Racing was cancelled for six days, with the discovery of ten cases of equine flu, including four at Newmarket, where 3,000 horses are in training. The High Court lifted an injunction against the Daily Telegraph reporting allegations (which he denies) of sexual and racial abuse and bullying against Sir Philip Green, made by five employees who had signed non-disclosure agreements. Brendan McCarthy, who practised under the name Dr Evil, pleaded guilty on three charges of grievous bodily harm for body-modifications such as tongue-splitting, even though his clients had given consent.

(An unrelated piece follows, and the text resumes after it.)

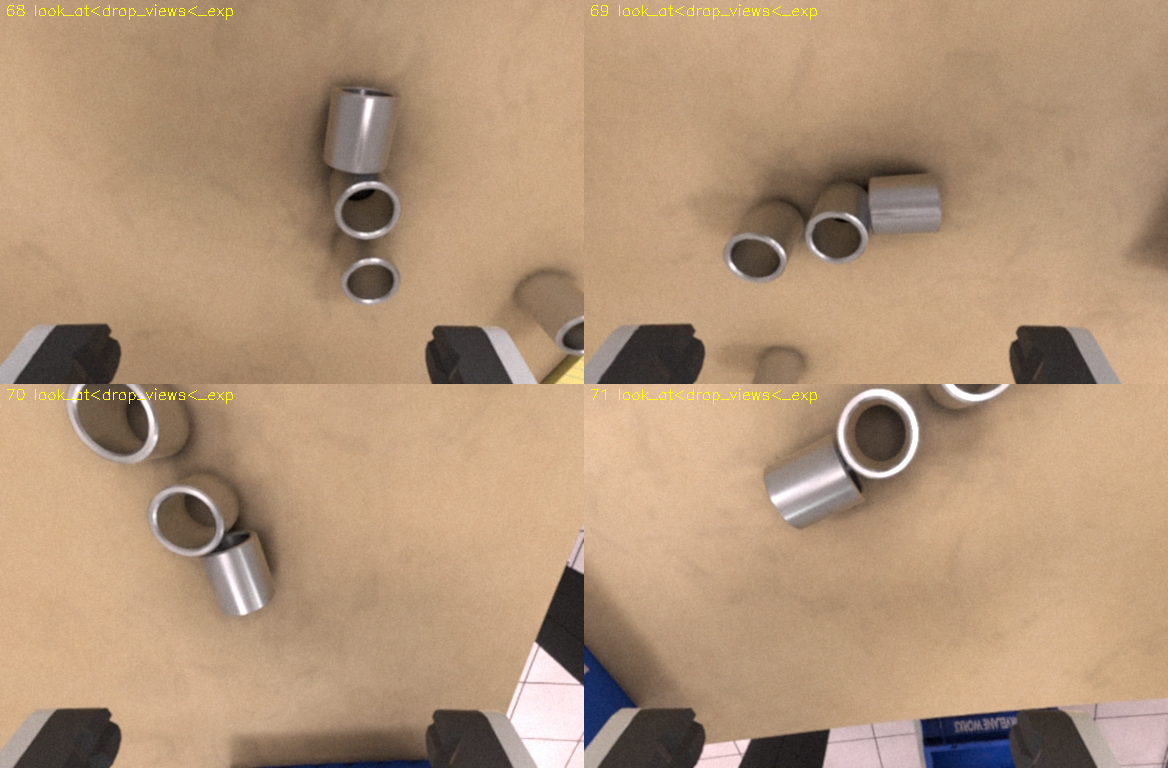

Britain’s gross domestic product grew by only 0.2 per cent in the last quarter of 2018, bringing growth for 2018 to 1.4 per cent, the lowest since 2012. The annual rate of inflation fell to 1.8 per cent from 2.1 per cent on December. After Arklow Shipping, an Irish company, withdrew support, Seaborne Freight lost its contract with the Department for Transport to operate ferries from Ramsgate to Ostend in the event of a no-deal Brexit. Edinburgh councillors voted in favour of a tourist tax of £2 a night. Councils received more than 1.8 million complaints last year about dustbins not being emptied. Albert Finney, the actor perhaps best known for Saturday Night and Sunday Morning (1960) and The Dresser (1983), died aged 82. Gordon Banks, the goalkeeper in England’s World Cup-winning team in 1966, died aged 81.
Abroad
The 13th weekend of gilets jaunes protests in France ended with left and right factions fighting in the streets of Lyon. France recalled its ambassador to Italy for talks after Luigi Di Maio, the leader of the Five Star Movement and the deputy prime minister of Italy, met French gilets jaunes protesters near Paris. Twelve leaders of Catalonia’s failed declaration of independence in 2017 went on trial in Madrid, charged with rebellion and sedition. Switzerland ratified an agreement to continue trading with Britain after Brexit as it had before it. Flights in and out of Belgium were cancelled for a day when air traffic controllers went on strike.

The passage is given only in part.